The bed stood behind them like a huge question mark. Their love, until this
moment, had had no physical expression. They had kissed and hugged but that
was all. Now Beth felt suddenly shy and Jack, seeing this steal over her
face in a rising suffusion of pink, was overcome by a feeling of great
tenderness, combined with a nameless dread. His throat constricted and he
had the urge to run while feeling deep within him, a sense of rising need.
He reached a tentative hand towards her face and gently stroked her cheek. A
small tear glistened beneath one eye and he smoothed it away with a thumb.
He wrapped her softly in his arms and kissed her hair. Her heart hammered
against her ribs and he felt the rapid beating against his chest. He bent
his head and kissed her face and she angled her head until her mouth met
his. The sweetness in her kiss held a hint of something else and he felt his
cock stir. Beth felt it too and turned her hips to press herself against it.
Her kisses now were full of hunger and she could feel a spreading heat in
her lower belly. Her hips seemed to be moving involuntarily as she ground
against him. She was consumed with the need of him. She craved the weight of
his body upon her and the burgeoning thickness she could feel pressing into
her belly seemed to send sparks through her whole being.
Her voice was husky as she whispered “Now Jack, I want you now.” They
undressed quickly and clumsily, Jack falling as he tugged at his trousers,
having forgotten first to remove his shoes. Their laughter defused the
intensity and they could slip between the cold sheets grinning like naughty
children. Jack moved to switch off the lamp but she stayed his hand,
whispering, “No, I want to see, my love.” Beth gazed at his body. The pale
skin of his torso contrasted sharply with the weather-beaten arms and face.
His erection rose like a ruddy tower out of the tangle of tight curls and
she gasped. ‘Oh God, will it fit?’ she thought and jumped as his hand found
her breast, sending electricity speeding from her hardened nipple to the
junction of her thighs.

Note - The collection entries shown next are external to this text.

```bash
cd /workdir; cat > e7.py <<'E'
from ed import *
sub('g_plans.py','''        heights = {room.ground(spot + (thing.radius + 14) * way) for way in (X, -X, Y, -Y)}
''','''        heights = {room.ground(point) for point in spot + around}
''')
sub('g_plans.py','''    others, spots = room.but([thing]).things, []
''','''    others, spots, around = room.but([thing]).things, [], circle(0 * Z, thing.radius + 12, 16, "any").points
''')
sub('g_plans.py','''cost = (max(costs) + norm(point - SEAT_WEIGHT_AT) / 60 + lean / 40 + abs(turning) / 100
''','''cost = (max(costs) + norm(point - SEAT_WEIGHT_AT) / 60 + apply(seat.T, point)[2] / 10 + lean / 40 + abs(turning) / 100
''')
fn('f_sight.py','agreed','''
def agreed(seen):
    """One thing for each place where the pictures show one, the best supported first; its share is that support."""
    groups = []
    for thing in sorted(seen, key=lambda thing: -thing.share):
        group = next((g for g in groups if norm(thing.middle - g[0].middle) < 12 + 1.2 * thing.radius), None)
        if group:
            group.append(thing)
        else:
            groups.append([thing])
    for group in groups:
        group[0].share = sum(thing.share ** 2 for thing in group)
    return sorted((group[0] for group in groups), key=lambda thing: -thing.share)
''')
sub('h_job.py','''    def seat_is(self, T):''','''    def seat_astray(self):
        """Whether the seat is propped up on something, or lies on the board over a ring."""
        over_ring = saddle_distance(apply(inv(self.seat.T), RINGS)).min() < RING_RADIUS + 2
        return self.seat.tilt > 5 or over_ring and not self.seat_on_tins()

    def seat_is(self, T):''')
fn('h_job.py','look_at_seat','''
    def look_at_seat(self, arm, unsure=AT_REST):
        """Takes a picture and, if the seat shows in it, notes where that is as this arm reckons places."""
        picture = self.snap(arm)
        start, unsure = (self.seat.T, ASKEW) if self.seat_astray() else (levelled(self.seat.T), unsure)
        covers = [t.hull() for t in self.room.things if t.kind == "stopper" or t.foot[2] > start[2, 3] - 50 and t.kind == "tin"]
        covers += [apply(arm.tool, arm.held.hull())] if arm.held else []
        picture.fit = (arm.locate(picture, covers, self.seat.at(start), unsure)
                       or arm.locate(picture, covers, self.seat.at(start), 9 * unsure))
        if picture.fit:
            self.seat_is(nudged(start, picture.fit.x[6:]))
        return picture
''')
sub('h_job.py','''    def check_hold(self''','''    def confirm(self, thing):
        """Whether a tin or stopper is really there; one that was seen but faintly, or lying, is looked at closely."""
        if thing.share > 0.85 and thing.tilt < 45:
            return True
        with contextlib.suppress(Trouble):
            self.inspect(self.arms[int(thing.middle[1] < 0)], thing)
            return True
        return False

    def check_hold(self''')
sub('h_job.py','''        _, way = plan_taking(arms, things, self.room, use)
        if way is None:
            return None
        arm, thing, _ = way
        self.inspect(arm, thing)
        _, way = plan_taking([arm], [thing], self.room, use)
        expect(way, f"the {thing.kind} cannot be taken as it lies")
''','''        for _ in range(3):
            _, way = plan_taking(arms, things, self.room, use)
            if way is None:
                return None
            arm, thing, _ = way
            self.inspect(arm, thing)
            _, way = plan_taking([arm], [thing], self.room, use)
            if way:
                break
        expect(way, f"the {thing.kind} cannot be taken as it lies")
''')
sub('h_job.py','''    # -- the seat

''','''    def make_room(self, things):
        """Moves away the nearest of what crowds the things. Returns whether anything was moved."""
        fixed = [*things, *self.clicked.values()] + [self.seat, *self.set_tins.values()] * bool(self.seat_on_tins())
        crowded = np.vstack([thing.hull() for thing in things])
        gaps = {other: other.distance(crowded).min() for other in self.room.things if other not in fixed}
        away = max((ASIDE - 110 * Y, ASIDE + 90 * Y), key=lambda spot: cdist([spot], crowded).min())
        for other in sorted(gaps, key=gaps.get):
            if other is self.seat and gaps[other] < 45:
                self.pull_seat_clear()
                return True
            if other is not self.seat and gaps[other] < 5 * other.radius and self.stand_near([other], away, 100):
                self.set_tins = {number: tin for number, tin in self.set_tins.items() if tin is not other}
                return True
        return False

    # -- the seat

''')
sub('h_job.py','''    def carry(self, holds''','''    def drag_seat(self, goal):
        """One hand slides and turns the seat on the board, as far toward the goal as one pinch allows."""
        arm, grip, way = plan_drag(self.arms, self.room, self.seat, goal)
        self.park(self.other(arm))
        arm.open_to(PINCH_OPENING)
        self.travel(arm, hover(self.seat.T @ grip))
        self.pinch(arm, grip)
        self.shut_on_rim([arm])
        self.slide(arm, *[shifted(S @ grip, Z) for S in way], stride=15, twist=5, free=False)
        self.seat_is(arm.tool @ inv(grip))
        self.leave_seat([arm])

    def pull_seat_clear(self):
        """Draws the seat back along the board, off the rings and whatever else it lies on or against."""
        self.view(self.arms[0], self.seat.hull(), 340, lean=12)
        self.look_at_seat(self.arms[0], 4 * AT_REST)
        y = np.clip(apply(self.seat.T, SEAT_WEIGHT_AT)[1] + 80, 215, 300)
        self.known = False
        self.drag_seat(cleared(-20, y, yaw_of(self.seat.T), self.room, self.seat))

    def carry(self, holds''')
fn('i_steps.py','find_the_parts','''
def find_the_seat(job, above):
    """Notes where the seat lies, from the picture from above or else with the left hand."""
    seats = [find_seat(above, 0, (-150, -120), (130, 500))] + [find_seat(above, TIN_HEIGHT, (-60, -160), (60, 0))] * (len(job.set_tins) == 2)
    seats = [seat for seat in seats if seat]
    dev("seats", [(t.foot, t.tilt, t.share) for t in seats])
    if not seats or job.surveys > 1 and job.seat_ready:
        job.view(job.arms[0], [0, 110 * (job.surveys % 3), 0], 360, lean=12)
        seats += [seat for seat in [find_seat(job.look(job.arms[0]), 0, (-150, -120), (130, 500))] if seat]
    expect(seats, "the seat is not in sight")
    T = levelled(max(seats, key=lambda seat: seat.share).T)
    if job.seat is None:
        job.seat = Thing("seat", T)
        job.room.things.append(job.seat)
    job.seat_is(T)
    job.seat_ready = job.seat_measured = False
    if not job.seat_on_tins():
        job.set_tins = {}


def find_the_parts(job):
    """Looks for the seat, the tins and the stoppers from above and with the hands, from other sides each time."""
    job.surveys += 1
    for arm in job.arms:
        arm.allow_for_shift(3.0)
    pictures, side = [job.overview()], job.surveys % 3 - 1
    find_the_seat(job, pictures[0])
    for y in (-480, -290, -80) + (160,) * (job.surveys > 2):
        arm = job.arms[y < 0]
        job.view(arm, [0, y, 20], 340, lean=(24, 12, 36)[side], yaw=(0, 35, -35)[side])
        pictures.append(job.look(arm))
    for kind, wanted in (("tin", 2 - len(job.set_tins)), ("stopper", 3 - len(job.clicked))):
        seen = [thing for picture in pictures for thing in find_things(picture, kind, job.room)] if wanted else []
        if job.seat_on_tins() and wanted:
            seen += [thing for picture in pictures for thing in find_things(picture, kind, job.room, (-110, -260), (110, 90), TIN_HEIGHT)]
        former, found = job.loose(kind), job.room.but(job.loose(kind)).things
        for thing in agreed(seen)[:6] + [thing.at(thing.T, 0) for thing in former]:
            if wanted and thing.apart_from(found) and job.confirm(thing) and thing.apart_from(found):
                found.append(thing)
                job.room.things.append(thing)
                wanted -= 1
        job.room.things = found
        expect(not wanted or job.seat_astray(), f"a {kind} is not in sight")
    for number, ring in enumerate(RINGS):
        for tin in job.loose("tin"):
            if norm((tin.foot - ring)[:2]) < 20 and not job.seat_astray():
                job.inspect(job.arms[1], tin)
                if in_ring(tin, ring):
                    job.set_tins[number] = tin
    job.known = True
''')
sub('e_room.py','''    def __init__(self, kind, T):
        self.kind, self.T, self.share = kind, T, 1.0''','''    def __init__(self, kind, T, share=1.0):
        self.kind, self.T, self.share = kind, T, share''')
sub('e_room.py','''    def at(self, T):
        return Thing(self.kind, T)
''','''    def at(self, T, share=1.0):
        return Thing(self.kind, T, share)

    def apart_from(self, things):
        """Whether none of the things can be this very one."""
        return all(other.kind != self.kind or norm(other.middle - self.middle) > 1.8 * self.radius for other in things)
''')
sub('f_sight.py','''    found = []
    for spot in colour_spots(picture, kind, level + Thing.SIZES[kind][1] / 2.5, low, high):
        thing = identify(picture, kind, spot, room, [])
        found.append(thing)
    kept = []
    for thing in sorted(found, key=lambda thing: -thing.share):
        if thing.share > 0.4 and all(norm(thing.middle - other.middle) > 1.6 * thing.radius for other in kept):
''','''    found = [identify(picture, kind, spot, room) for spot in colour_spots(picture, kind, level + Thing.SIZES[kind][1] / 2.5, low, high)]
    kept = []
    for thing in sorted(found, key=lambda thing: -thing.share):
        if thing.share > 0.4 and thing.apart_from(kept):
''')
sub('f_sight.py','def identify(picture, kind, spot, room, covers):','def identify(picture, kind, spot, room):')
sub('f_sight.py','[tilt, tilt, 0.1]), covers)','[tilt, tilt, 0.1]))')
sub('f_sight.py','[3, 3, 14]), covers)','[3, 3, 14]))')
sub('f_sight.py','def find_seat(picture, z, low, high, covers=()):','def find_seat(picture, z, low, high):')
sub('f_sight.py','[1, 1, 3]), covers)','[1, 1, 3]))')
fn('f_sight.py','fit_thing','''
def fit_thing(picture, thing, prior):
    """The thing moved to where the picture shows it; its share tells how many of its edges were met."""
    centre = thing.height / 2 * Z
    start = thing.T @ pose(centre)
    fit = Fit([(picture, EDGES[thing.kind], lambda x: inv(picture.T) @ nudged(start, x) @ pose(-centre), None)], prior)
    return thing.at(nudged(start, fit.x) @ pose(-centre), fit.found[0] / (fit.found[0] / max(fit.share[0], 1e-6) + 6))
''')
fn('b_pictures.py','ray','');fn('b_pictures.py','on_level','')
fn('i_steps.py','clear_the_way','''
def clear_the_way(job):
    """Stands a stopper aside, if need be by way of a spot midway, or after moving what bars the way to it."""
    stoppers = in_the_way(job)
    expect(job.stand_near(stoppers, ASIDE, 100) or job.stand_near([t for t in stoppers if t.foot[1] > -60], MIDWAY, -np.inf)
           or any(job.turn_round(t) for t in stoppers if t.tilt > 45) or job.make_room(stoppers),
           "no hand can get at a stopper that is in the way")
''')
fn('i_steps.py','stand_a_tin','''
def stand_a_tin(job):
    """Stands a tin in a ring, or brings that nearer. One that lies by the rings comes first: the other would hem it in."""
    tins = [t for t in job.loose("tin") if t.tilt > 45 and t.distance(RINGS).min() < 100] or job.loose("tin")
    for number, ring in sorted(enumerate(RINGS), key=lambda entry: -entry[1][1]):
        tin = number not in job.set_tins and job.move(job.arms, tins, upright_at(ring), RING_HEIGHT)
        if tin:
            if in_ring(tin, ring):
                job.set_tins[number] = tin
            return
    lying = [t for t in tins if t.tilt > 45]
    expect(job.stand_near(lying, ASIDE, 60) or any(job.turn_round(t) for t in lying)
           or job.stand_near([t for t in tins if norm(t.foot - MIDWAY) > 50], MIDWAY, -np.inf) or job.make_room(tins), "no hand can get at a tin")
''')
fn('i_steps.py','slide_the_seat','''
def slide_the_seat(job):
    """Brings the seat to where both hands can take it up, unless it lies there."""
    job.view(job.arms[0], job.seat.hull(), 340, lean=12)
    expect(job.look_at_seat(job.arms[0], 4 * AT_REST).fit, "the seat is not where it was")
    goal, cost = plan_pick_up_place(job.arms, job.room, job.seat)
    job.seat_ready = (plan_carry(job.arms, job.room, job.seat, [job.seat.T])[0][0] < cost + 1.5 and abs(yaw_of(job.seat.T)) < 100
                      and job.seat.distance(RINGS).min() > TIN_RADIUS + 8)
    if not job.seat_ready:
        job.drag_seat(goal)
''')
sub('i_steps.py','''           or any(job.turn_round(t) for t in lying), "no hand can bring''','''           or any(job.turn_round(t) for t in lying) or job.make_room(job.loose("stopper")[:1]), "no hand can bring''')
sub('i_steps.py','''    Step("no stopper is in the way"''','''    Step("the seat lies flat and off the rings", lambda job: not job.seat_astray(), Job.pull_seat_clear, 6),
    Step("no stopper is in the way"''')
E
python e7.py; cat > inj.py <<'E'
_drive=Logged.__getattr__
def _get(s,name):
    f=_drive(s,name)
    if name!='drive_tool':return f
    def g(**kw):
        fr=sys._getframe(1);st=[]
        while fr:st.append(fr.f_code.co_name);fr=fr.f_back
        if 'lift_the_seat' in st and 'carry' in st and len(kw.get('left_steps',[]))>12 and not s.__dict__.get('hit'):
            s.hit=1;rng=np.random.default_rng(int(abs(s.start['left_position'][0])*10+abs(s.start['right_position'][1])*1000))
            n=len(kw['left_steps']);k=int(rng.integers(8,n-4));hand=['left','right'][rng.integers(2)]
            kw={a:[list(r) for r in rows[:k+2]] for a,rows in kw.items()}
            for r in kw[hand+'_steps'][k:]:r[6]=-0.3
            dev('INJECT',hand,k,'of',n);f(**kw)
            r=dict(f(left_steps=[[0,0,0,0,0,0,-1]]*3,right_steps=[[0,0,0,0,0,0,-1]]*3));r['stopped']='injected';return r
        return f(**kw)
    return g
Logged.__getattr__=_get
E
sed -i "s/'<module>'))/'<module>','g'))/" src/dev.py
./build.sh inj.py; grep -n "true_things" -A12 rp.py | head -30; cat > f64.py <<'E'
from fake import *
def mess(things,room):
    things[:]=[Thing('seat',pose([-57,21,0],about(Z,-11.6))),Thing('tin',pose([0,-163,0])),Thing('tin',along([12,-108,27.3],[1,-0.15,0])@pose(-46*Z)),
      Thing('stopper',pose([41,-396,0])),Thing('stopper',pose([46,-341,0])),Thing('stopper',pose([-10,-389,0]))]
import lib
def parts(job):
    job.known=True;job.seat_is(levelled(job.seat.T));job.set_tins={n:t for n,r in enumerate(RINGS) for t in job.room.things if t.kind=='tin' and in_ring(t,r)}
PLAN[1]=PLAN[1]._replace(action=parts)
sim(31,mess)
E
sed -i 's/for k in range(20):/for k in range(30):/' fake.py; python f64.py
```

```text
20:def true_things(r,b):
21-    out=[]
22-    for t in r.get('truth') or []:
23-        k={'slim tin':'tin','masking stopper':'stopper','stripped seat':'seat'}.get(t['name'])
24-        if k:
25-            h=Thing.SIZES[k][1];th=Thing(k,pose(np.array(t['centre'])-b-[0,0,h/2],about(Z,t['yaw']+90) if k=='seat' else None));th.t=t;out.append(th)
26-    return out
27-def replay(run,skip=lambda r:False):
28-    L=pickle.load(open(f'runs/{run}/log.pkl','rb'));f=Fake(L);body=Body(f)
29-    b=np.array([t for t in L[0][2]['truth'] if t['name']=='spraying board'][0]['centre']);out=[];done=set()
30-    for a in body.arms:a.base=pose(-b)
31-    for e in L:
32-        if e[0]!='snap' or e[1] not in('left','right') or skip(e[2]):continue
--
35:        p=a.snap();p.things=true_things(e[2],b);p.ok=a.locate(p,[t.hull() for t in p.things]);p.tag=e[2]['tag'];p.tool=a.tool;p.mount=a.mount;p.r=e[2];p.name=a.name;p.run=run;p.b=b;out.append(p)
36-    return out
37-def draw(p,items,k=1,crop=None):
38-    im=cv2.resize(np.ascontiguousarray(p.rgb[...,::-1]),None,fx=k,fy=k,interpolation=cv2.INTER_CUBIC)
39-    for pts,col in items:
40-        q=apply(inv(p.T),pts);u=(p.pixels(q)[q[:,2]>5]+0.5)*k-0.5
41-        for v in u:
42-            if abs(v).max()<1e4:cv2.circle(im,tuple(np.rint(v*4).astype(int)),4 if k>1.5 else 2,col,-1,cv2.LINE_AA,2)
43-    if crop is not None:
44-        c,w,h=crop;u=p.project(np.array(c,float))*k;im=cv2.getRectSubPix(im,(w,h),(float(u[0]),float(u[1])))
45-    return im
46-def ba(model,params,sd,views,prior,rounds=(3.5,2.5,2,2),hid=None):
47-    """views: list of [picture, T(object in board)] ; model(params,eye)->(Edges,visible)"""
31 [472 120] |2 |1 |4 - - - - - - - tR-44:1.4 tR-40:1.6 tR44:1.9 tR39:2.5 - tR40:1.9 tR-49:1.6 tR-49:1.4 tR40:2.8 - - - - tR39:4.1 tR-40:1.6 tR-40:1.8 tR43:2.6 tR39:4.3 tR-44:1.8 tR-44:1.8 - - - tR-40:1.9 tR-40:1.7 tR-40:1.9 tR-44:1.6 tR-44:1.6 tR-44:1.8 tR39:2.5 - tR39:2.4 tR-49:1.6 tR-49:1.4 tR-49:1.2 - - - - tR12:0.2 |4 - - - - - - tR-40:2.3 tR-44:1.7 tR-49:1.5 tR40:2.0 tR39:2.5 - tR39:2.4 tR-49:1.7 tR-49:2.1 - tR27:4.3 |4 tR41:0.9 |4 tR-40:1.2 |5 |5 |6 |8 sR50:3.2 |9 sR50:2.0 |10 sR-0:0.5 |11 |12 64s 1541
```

Jack felt a deep awe. The smoothness of her skin was
like satin under his calloused fingers as he trailed down her flanks and
over the swell of her hip. He moved his mouth to capture one dusky pink
nipple and moaned with the force of the emotion that surged within him. He
thought his heart would burst, it felt so full of love and wonder.
Beth arched her back and seized his hand, pushing it from her hip towards
the sweet fire burning between her legs. She gave a small scream as his
fingers probed between the dewy lips and brushed her clitoris.
“Now Jack, now!”
“Oh, yes!”
“Oh my God!”
“My love, my love”
“Ahhh!!”
“Oh Christ, I’m sorry.”
“Don’t stop! If you stop I’ll … Ohhh!!!”
“I love you so much”
“Oh, Jack, pleasssee!!!!!”
“Yes.”
“Oh yes, yes, yes, YESSS!!!!”
He lay back panting and hugged her against his chest. She felt a glow deep
within her that seemed to ebb and flow in time with the beating of her
heart. Her fingers twined in his chest hair and she kissed the sweat that
glistened on his shoulder and neck.
“Did it hurt so much?”
“A little, but it was a nice hurt”
“I didn’t want to hurt you”
“You didn’t. It wasn’t you it was my silly maidenhead. I’m glad it’s gone.
I’m so very glad it was you.”
“Oh my girl, I love you so much.”
“I wish tonight could last forever!”
But nothing lasts forever and the next day she saw him off on the train back
to the war.
June 1944
Jack adjusted his balance to the ship’s rolling and peered into the gloom
beyond the bows. The pre-dawn blackness seemed particularly intense and he
had to strain to see the telltale blue flicker of the stern light of the
next ship in line ahead. He could sense, but could not see, the great convoy
of vessels heading for the coast of France. As they had formed up the
previous evening he had gaped in amazement at the sheer size of the
assembled armada. The Great grey battleships, his father’s old ship,
‘Warspite’ among them: The Landing ships packed with troops. They had all
felt a sense of, well, history as they had gaped from the decks of little
‘Speedwell’.
Now, as the sky started to lighten, he could hear the steady pinging of the
Asdic, sweeping for submarines and the occasional stamping of feet on the
bridge above the wheelhouse. The voice-pipe in front of Jack whistled and a
tinny voice gave him a new course to steer. He repeated the order and spun
the wheel, feeling the ship’s motion increase as she swung broadside on to
the swell. He didn’t hear the explosion. He just saw the brilliant flash
that seemed to burn right into his skull. The mine must have been disturbed
by the ship ahead. The corvette nudged one of those deadly horns with its
thin steel flank, the point of impact just below the bridge. It broke her
back, the thrust of her propeller forcing her steadily under waves.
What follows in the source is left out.